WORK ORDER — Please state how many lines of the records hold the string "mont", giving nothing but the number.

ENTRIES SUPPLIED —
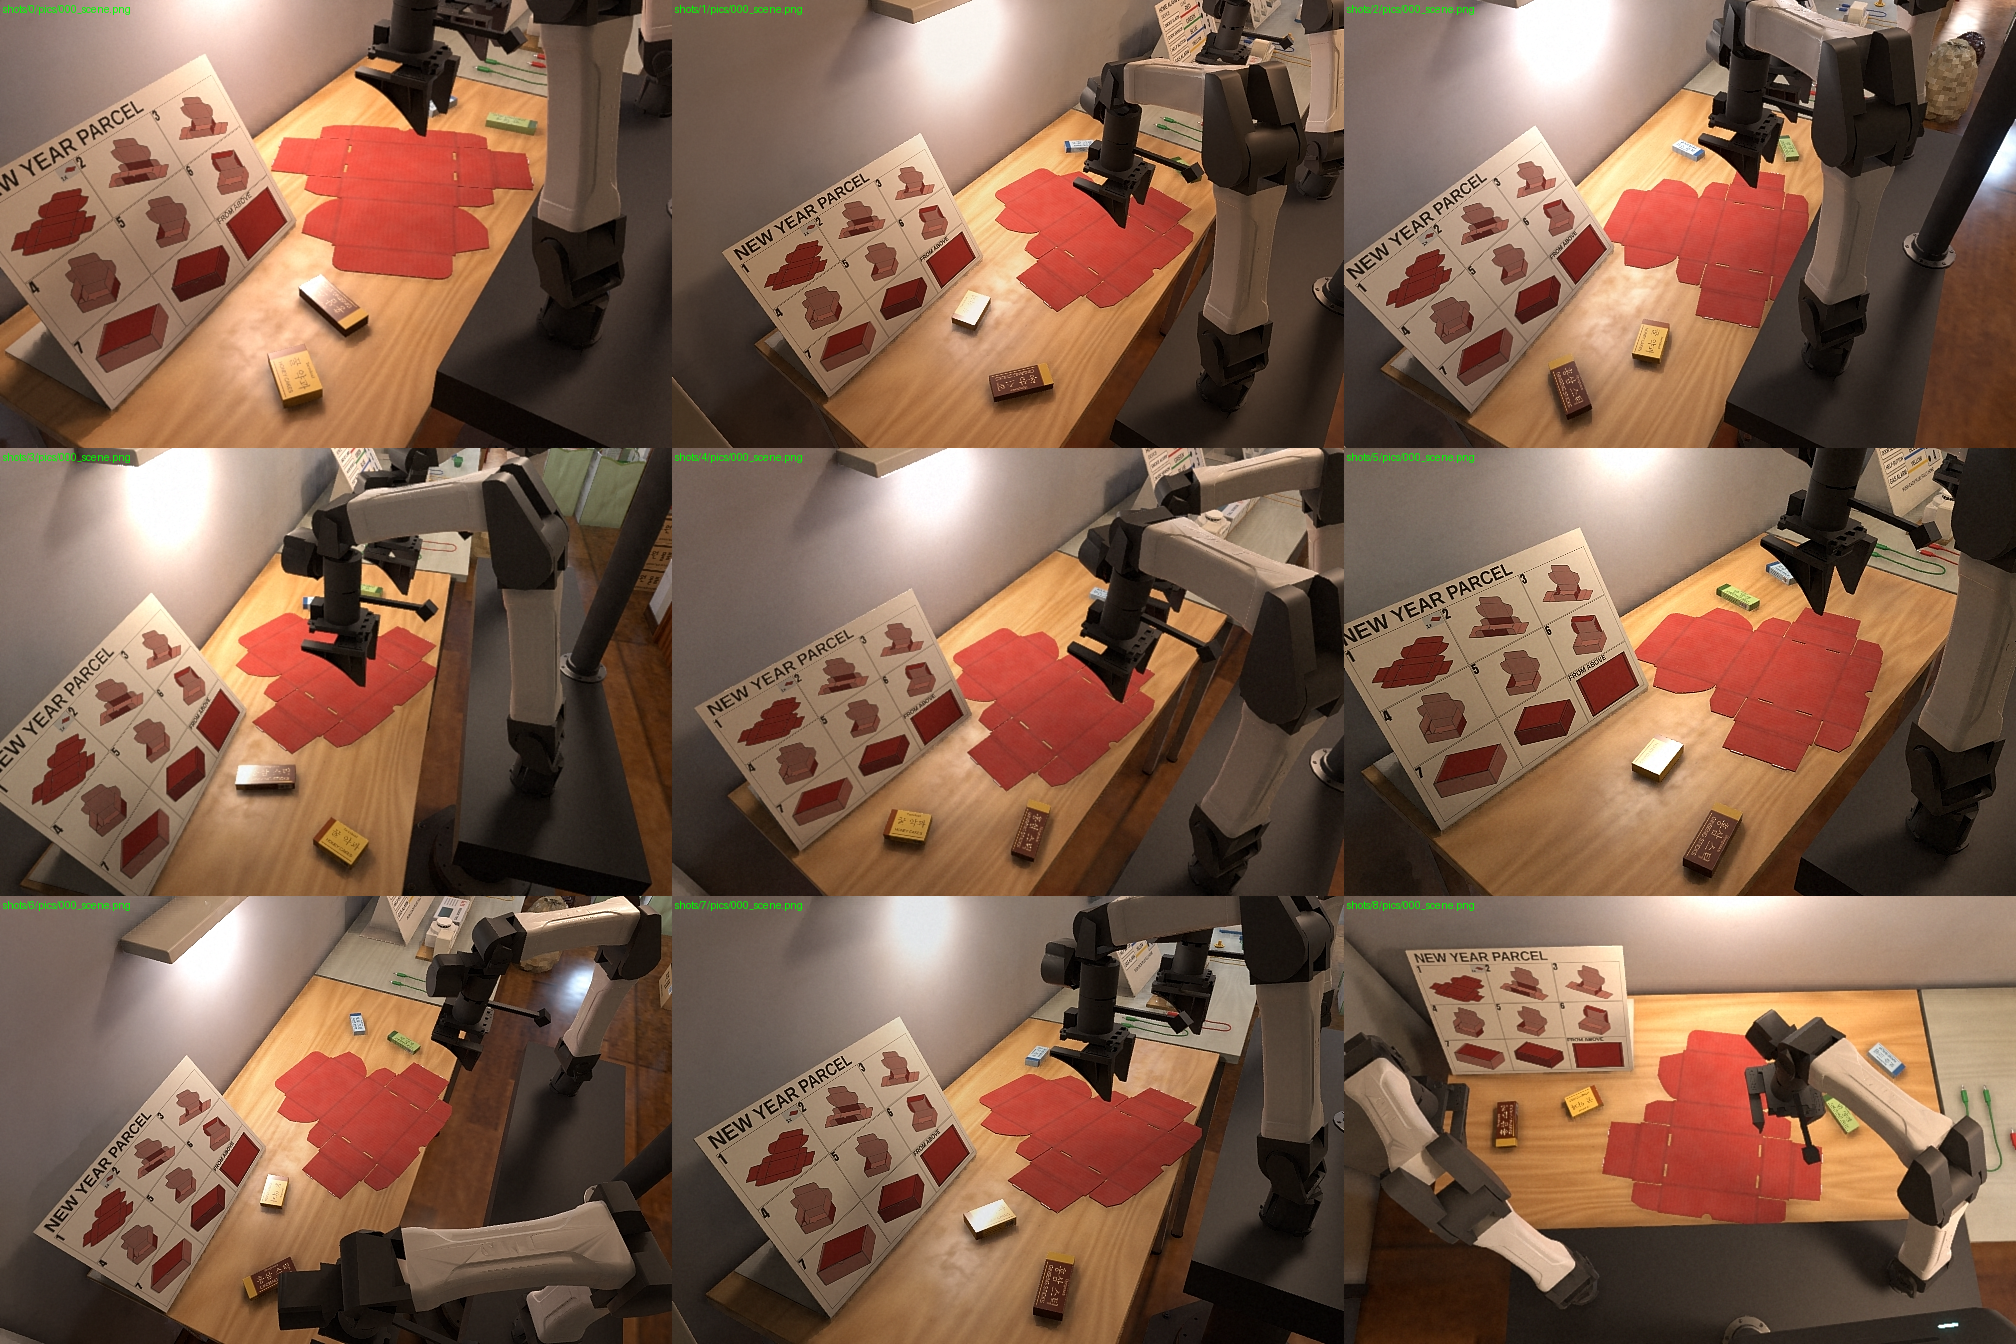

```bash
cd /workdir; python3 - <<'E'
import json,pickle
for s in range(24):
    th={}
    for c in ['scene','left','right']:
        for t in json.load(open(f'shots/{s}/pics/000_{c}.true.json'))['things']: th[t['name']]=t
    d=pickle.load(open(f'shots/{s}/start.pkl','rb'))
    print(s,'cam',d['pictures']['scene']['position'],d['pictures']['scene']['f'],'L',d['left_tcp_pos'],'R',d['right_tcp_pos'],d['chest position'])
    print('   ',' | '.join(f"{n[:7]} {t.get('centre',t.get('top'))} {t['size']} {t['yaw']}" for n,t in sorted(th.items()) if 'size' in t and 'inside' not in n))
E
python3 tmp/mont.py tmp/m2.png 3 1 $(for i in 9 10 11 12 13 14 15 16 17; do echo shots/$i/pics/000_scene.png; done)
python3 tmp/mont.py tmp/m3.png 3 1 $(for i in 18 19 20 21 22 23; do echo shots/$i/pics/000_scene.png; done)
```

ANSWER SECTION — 2